There is also a consumer content program, "Live Large!," wherein consumers can upload videos of themselves and their Suzuki vehicles and the kinds of activities they do with their cars. Suzuki will post the top videos at SuzukiAllPoints.com and its YouTube channel. Those who post the top three videos, based on consumer voting, get prizes. The grand prize is a trip for two to any U.S. city, and the first- and second-prize winners will win a $1,000 shopping spree to Target or Macy's and a Sony PlayStation 3, respectively, per the company.

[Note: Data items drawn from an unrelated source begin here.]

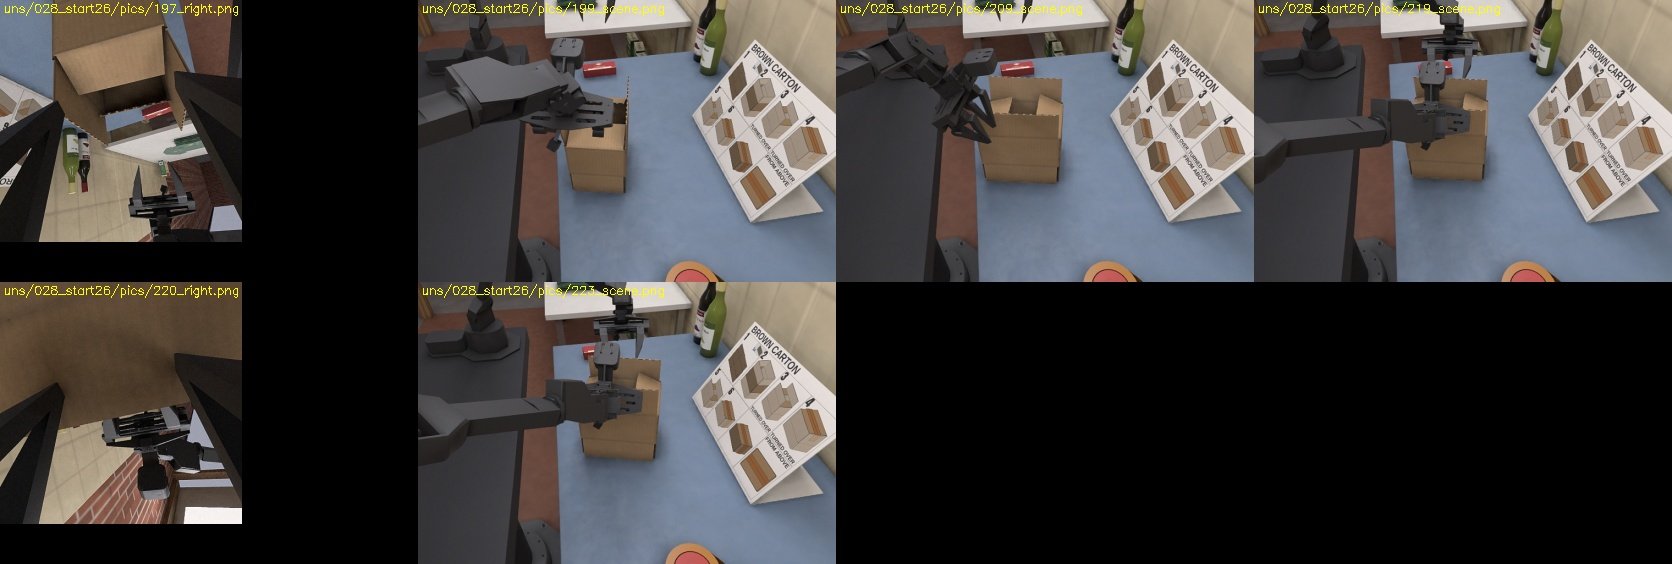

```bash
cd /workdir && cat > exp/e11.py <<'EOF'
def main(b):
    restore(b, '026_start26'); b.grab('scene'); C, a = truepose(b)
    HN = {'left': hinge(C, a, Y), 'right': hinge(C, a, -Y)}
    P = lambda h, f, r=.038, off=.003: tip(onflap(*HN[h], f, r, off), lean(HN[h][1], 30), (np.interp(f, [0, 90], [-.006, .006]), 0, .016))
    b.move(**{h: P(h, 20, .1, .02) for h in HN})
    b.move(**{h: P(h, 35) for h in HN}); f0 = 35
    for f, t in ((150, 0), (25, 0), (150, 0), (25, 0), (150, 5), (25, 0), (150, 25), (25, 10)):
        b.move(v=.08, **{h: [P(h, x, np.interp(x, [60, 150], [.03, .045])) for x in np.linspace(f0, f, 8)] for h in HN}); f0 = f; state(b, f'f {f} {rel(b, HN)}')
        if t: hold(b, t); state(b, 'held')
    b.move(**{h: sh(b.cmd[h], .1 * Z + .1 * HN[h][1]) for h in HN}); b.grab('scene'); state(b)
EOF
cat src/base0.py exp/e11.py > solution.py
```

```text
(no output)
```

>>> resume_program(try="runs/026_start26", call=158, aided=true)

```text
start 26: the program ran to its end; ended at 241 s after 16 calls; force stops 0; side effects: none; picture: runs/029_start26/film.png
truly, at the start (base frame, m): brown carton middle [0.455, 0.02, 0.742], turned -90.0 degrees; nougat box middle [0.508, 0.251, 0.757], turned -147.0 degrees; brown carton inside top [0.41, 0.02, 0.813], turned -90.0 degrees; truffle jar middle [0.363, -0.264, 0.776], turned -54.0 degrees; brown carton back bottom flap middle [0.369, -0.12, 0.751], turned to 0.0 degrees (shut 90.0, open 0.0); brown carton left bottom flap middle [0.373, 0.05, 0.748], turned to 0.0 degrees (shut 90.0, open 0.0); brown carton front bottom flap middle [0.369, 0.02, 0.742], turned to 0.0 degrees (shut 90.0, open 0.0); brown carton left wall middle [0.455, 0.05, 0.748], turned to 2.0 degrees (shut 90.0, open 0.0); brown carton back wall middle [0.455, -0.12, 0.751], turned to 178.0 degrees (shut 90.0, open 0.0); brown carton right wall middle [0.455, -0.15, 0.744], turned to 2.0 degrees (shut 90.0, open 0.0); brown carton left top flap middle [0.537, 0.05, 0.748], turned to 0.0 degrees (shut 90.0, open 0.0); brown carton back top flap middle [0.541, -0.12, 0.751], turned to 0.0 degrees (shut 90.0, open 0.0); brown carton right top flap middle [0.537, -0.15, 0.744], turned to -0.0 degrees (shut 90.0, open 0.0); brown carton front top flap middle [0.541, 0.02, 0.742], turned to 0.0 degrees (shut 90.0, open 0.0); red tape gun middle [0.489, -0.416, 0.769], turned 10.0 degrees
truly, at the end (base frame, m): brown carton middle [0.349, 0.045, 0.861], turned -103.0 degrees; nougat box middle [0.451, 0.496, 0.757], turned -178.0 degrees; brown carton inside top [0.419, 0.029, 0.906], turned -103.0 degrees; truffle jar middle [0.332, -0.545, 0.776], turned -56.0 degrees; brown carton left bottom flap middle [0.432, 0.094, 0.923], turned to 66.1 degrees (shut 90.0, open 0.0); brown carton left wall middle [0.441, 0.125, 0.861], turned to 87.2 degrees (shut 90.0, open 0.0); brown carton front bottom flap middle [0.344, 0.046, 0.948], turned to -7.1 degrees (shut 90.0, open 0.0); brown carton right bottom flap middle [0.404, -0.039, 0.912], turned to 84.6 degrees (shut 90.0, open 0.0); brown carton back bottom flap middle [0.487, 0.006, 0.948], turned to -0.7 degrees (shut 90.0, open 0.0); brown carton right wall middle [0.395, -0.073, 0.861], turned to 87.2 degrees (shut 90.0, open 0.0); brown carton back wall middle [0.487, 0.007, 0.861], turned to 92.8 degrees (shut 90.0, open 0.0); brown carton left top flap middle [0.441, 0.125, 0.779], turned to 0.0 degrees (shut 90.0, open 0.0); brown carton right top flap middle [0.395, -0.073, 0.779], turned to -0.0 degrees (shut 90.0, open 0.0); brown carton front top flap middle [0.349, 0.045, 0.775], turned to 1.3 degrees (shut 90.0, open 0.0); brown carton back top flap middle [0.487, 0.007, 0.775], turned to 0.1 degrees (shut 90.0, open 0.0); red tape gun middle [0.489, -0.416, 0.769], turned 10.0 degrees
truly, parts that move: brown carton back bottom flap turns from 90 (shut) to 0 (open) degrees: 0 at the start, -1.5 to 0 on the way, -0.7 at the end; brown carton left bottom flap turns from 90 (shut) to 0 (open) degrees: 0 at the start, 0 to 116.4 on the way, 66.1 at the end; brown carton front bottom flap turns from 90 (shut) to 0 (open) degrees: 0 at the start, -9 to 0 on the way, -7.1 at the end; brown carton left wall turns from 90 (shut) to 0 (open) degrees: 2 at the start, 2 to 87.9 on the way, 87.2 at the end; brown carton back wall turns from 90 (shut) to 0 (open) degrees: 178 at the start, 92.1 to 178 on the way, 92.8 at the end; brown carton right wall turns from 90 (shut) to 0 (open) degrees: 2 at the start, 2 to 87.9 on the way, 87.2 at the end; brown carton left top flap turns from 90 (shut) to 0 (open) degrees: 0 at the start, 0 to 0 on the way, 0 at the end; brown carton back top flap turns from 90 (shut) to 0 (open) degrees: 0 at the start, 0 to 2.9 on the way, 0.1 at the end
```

Gene Brown, VP marketing at American Suzuki, tells Marketing Daily that the AllPoints program, a half-year campaign that launched July 29, has brought in 40,000 unique visitors both through the Suzuki Autos Web site and the brand's social sites. "It's about the brand's personality rather than just the facts," he says. "A brand needs to be more than the sum of its parts, and this lets us tell more than just a product story."

Brown says Suzuki is driving people to the site via online ads and a search campaign, but that ultimately, the company wants it to be self-generating. "There's a viral element to the traffic, and explicit efforts to drive traffic to the site are limited -- it's more about seeding. As we reach critical mass, it will be organic," he says. The company launched Kizashi late last year, and Brown says the car, which Suzuki desperately needs to help bring in new buyers and vitalize the brand, is doing just that. "The majority of buyers are new to Suzuki; they are more affluent and better-educated. And they are very happy with the vehicle," says Brown, who cites a recent award from auto research firm AutoPacific, which named Kizashi top vehicle of any kind for vehicle satisfaction among any 2010 model.

The company just launched the Kizashi GTS Sport version of the car and will, per Brown, ramp up advertising for the vehicle this fall.